Stanculescu, Dominic, Bergquist, Jonas · Frontiers in medicine · 2022 · DOI
Quick Summary
This paper suggests that ME/CFS might develop through similar biological problems seen in people with severe critical illnesses. The researchers propose that four interconnected issues—reduced blood flow to tissues, damage to the gut lining, problems with pituitary gland function, and low thyroid hormone activity—could work together to create a cycle that keeps ME/CFS going.
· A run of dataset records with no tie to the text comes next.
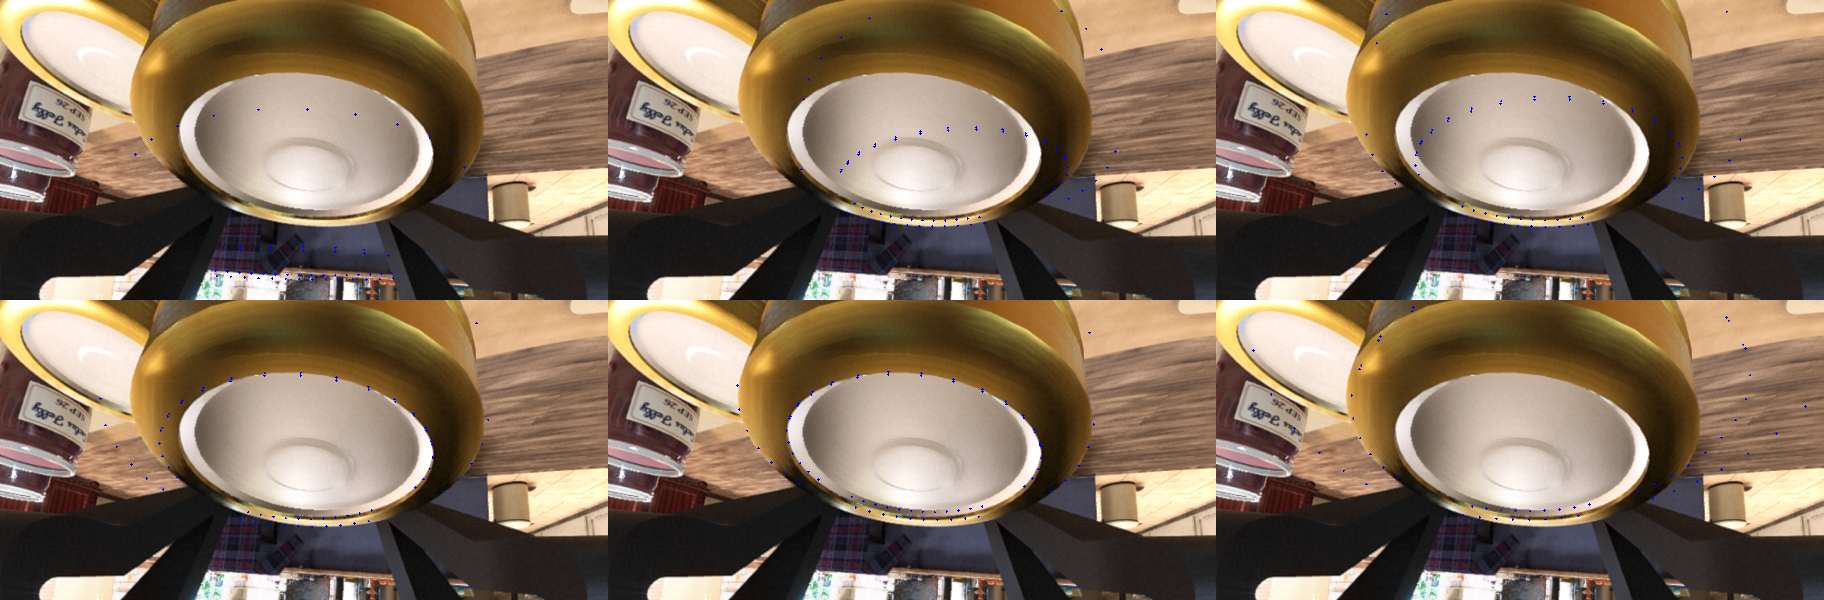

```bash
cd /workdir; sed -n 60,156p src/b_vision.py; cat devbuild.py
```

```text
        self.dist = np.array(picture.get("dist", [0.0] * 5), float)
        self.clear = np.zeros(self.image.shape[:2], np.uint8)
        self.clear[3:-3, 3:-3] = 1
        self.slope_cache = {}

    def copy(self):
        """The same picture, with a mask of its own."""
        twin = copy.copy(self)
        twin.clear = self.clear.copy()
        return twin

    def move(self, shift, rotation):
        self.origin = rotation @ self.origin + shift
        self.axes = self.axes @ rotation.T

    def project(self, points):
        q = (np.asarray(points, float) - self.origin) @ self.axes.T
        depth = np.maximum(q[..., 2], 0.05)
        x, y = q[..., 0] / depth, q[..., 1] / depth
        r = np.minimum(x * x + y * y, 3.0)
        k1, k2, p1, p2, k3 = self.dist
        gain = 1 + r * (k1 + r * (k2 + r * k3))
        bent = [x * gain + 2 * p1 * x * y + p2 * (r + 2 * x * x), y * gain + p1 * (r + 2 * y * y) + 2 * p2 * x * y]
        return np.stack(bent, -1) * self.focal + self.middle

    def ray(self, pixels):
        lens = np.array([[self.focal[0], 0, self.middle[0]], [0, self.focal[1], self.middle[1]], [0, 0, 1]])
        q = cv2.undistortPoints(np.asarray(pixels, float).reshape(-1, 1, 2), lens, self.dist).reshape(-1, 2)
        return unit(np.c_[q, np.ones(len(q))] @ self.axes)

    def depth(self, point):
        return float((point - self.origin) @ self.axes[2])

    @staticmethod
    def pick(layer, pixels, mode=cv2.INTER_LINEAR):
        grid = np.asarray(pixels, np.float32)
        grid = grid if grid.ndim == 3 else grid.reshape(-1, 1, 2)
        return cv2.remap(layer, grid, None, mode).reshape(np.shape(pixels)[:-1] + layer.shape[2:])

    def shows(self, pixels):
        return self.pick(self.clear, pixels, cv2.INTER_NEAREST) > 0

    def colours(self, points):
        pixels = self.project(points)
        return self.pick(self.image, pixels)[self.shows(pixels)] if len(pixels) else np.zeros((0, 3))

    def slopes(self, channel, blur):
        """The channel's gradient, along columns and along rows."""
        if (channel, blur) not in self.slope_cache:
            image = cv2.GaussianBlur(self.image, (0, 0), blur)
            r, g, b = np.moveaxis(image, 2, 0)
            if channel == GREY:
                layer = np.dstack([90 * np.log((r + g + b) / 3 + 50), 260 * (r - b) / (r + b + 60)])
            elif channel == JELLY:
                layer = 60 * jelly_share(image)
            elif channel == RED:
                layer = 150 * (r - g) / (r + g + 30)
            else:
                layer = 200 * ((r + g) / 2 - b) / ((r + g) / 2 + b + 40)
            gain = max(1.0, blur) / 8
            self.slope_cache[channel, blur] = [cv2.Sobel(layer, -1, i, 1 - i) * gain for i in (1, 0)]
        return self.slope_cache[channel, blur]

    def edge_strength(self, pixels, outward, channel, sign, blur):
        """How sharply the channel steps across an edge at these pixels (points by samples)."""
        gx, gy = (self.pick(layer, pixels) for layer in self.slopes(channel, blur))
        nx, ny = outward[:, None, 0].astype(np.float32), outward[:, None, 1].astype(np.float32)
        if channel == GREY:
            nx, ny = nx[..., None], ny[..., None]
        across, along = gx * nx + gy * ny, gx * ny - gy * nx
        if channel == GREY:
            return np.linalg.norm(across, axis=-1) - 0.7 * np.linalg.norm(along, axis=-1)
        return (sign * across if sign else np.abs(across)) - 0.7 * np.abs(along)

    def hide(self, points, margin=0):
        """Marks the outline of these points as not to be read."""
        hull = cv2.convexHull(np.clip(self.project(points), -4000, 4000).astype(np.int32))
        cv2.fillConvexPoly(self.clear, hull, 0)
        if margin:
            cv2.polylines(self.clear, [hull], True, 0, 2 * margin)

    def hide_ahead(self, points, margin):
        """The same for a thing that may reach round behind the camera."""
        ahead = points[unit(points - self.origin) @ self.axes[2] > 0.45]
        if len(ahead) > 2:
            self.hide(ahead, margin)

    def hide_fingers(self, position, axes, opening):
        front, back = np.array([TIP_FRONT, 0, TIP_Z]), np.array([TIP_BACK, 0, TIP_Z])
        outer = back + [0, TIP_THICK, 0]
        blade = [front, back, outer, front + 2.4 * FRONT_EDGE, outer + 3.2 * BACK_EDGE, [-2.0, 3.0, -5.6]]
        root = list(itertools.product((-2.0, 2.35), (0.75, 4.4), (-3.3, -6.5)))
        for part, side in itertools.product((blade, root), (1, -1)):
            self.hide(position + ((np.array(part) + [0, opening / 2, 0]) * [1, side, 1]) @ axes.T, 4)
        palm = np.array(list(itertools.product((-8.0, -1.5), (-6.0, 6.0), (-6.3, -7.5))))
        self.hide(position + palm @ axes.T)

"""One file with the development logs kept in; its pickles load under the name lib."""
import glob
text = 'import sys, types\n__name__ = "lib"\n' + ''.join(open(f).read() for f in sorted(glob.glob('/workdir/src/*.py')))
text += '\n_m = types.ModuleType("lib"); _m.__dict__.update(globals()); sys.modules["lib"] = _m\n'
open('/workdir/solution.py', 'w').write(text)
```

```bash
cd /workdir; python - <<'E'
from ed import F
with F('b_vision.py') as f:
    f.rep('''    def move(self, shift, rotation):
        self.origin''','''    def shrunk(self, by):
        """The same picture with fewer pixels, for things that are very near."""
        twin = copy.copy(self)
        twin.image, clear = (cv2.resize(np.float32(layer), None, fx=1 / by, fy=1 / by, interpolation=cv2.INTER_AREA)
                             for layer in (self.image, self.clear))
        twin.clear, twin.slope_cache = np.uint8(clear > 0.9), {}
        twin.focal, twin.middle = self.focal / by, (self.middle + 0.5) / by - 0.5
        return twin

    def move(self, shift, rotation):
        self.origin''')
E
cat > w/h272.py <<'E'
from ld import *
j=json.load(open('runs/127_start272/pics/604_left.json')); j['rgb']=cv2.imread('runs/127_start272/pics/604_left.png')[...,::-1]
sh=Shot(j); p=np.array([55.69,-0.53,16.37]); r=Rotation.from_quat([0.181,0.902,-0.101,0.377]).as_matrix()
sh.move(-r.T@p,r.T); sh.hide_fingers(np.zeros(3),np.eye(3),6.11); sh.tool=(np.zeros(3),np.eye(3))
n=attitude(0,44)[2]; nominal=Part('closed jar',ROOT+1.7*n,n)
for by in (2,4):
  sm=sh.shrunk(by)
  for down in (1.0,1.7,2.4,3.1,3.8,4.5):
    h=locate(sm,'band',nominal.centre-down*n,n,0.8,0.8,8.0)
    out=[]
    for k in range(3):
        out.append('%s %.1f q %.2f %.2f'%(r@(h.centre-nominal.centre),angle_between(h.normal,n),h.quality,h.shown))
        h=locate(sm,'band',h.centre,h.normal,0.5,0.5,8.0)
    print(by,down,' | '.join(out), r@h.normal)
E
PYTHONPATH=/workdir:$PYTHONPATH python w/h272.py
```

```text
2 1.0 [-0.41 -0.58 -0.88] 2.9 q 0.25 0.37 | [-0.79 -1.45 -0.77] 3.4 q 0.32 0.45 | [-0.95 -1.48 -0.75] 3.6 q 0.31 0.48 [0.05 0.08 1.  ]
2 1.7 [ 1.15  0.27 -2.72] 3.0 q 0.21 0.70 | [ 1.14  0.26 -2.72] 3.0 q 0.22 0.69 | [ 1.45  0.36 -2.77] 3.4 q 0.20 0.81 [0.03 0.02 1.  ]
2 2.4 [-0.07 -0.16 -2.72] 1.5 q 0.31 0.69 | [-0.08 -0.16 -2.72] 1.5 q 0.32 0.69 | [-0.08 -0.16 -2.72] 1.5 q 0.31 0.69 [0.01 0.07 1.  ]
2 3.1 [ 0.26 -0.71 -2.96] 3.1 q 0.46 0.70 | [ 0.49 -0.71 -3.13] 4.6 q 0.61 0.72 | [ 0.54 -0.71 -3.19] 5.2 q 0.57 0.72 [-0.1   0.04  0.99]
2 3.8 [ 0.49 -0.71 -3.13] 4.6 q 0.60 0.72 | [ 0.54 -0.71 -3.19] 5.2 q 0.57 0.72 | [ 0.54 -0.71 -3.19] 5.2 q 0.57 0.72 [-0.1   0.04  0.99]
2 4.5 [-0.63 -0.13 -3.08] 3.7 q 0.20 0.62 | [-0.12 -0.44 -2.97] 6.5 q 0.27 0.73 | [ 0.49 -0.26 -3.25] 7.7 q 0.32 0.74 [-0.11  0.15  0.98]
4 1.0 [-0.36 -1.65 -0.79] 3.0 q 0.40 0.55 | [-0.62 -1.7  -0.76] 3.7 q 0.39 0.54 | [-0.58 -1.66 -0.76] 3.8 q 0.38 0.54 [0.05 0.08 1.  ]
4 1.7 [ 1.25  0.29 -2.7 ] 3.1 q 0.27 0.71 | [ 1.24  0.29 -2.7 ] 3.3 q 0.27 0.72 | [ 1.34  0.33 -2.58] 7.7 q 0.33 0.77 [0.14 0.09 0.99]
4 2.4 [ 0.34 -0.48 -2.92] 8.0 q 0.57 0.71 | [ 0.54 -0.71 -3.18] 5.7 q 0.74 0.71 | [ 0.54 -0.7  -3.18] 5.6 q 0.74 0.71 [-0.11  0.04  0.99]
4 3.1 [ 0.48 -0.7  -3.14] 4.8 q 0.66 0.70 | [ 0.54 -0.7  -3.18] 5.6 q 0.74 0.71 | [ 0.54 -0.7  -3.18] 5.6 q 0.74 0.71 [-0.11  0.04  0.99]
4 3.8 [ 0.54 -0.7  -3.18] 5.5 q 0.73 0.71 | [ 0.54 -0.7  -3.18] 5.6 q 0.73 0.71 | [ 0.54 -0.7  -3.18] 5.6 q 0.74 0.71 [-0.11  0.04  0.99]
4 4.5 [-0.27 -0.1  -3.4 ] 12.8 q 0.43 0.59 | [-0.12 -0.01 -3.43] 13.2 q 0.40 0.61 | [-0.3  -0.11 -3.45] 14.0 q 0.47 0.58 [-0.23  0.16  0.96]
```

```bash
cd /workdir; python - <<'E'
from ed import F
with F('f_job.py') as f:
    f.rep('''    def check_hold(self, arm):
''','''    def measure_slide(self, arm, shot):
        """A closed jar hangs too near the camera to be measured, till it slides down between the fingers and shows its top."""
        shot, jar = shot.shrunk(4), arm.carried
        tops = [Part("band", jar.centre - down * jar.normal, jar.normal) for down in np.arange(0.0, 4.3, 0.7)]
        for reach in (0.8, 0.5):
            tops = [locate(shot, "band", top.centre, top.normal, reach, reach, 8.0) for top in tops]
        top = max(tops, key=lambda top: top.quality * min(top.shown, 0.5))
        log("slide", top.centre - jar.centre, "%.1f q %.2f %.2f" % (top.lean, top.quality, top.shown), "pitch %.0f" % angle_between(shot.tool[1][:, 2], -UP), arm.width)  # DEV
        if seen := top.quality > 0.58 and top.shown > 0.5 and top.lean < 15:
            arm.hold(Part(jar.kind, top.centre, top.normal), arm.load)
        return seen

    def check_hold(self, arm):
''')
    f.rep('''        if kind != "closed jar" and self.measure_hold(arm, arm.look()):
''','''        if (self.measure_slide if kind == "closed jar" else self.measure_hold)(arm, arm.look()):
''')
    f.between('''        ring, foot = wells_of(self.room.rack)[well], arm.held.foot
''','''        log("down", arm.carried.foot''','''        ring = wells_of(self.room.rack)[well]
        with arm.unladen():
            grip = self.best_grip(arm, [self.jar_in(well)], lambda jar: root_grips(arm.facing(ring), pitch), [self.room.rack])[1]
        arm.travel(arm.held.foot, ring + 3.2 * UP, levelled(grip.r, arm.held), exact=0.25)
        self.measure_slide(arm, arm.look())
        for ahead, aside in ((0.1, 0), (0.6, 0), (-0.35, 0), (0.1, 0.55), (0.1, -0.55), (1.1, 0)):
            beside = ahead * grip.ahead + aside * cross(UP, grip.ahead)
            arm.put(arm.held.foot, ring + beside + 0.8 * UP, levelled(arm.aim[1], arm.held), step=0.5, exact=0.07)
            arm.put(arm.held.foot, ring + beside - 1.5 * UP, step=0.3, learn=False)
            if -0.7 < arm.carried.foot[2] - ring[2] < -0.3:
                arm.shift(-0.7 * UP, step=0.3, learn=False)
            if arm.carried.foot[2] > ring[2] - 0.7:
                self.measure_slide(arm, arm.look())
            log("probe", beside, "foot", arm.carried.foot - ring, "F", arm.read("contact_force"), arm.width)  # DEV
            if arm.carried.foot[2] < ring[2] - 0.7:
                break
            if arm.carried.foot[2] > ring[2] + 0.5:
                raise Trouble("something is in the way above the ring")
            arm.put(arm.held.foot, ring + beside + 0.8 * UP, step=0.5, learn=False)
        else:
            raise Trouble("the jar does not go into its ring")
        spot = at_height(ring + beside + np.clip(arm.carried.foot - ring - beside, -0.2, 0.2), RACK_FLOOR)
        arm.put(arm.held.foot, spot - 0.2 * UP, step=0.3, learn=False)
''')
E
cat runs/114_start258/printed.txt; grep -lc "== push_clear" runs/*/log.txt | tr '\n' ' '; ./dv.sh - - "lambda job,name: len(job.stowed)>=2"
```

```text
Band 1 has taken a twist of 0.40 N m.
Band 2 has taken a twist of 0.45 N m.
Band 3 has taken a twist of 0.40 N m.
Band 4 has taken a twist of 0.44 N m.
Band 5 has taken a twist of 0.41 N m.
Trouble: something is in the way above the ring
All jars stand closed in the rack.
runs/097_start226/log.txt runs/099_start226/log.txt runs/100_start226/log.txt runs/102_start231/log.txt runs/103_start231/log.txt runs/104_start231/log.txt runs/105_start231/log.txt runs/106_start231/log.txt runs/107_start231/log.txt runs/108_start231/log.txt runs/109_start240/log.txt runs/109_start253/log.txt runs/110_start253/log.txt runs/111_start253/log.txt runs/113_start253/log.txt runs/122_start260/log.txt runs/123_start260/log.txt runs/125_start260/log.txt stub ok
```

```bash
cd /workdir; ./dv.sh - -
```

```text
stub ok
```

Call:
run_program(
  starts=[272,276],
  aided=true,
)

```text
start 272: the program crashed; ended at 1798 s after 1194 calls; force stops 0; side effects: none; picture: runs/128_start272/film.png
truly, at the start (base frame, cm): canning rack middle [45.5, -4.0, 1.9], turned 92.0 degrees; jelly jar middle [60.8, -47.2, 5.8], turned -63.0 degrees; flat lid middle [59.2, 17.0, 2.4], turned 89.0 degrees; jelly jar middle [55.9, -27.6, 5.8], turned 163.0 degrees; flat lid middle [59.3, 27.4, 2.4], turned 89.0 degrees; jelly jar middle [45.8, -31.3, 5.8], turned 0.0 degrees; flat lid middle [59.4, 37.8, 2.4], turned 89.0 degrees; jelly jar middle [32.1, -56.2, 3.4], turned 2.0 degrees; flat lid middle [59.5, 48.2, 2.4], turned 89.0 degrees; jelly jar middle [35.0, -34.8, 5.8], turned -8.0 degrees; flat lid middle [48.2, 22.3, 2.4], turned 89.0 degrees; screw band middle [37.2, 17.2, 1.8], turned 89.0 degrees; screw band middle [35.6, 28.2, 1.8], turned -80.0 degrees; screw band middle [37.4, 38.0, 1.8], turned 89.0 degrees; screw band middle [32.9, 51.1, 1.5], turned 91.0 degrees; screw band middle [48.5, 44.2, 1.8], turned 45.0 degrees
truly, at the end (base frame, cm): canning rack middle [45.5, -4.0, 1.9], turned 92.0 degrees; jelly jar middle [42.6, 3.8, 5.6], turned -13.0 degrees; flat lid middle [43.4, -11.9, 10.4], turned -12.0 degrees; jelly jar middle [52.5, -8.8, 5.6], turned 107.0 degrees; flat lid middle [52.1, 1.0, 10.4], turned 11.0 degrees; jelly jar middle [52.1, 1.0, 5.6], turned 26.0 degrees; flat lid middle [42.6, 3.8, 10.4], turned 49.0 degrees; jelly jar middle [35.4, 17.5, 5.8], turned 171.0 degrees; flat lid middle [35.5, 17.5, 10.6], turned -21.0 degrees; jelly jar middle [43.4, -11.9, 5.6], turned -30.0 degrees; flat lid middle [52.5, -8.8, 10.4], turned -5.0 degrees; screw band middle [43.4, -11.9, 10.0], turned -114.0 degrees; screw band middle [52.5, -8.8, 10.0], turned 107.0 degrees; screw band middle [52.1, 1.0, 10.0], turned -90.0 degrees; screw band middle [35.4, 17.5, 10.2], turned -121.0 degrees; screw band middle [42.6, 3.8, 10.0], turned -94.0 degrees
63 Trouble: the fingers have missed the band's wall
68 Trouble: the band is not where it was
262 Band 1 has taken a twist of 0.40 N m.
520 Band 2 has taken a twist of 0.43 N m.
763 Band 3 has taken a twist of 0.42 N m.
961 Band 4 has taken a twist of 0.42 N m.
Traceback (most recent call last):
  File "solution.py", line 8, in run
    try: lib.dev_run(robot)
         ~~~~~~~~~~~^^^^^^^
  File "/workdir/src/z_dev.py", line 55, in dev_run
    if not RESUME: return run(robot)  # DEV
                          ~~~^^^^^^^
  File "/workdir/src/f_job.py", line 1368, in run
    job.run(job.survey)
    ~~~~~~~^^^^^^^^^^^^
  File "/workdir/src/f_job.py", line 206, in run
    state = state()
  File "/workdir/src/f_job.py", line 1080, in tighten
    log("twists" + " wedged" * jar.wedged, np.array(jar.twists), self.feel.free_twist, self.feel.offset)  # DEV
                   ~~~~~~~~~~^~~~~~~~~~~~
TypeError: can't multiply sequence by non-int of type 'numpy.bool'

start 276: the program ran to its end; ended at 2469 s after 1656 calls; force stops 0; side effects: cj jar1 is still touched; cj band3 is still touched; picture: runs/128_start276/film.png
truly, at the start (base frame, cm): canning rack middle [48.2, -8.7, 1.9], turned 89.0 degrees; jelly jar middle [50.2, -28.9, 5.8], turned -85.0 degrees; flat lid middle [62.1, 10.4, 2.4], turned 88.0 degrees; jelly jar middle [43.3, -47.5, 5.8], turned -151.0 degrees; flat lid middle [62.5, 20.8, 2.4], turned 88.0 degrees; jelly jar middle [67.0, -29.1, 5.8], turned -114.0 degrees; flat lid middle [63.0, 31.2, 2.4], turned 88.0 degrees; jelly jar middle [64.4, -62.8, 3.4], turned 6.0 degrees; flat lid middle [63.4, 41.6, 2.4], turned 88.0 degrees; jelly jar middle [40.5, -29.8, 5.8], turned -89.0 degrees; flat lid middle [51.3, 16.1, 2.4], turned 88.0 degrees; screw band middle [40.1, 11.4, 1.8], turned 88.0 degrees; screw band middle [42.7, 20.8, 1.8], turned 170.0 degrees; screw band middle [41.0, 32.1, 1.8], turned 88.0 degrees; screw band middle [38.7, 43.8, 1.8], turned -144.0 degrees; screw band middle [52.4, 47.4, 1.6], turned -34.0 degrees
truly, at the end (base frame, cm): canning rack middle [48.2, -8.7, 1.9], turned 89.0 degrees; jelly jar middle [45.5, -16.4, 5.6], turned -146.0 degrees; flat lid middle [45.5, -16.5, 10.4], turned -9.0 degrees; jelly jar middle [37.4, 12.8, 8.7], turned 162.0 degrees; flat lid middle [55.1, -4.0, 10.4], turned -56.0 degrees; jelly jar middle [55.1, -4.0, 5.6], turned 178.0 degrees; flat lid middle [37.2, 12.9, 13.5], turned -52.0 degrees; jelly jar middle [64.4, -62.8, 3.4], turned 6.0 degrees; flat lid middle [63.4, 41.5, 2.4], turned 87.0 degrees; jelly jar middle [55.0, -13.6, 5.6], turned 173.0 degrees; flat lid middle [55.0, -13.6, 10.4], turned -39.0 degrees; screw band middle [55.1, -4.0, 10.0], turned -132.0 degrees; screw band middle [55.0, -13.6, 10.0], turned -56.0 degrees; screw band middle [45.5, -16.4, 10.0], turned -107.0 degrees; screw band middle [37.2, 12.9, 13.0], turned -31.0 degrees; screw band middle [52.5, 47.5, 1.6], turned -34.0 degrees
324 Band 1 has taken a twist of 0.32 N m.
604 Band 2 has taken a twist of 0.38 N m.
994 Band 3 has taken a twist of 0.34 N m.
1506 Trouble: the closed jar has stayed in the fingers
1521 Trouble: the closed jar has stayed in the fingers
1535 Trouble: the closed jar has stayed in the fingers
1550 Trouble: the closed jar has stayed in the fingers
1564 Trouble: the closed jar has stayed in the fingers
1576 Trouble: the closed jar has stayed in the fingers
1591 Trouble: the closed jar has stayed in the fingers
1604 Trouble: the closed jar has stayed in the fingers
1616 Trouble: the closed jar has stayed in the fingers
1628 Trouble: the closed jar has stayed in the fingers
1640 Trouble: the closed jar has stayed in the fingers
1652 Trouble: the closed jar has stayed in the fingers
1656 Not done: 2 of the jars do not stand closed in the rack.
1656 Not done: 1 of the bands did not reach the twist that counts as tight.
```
Understanding these connections could help develop better treatments.
Why It Matters
This framework bridges critical illness and ME/CFS research, suggesting that studying mechanisms from better-understood critical conditions could unlock new diagnostic approaches and treatments for ME/CFS. By identifying potential biological cycles that maintain the disease, researchers may find strategic intervention points to break these cycles and improve outcomes.
Observed Findings
Hypoperfusion and endothelial dysfunction appear in both critical illness and ME/CFS literature
Intestinal barrier injury occurs in critical illness and may contribute to ME/CFS pathology
Pituitary suppression has been previously documented in ME/CFS
Thyroid hormone dysfunction associated with redox imbalance was previously hypothesized by the authors in ME/CFS
Cytokine-mediated inflammatory cycles are documented in critical illness and may perpetuate ME/CFS
Inferred Conclusions
Multiple biological mechanisms implicated in critical illness may also explain ME/CFS origin and persistence
These mechanisms interact in interconnected pathways and vicious cycles that could account for chronic disease perpetuation
Collaborative research between critical illness and ME/CFS fields could yield improved diagnostic and therapeutic strategies
Redox imbalance may be a central feature linking multiple pathophysiological abnormalities in ME/CFS
Remaining Questions
Which of these proposed mechanisms are actually present and active in ME/CFS patients, and in what proportion of the patient population?
What This Study Does Not Prove
This perspective does not prove that any of these mechanisms actually cause ME/CFS, nor does it demonstrate that the proposed pathways operate in ME/CFS patients. It is a hypothesis-generating synthesis without new experimental or clinical data, so the proposed mechanisms require direct validation through targeted research studies.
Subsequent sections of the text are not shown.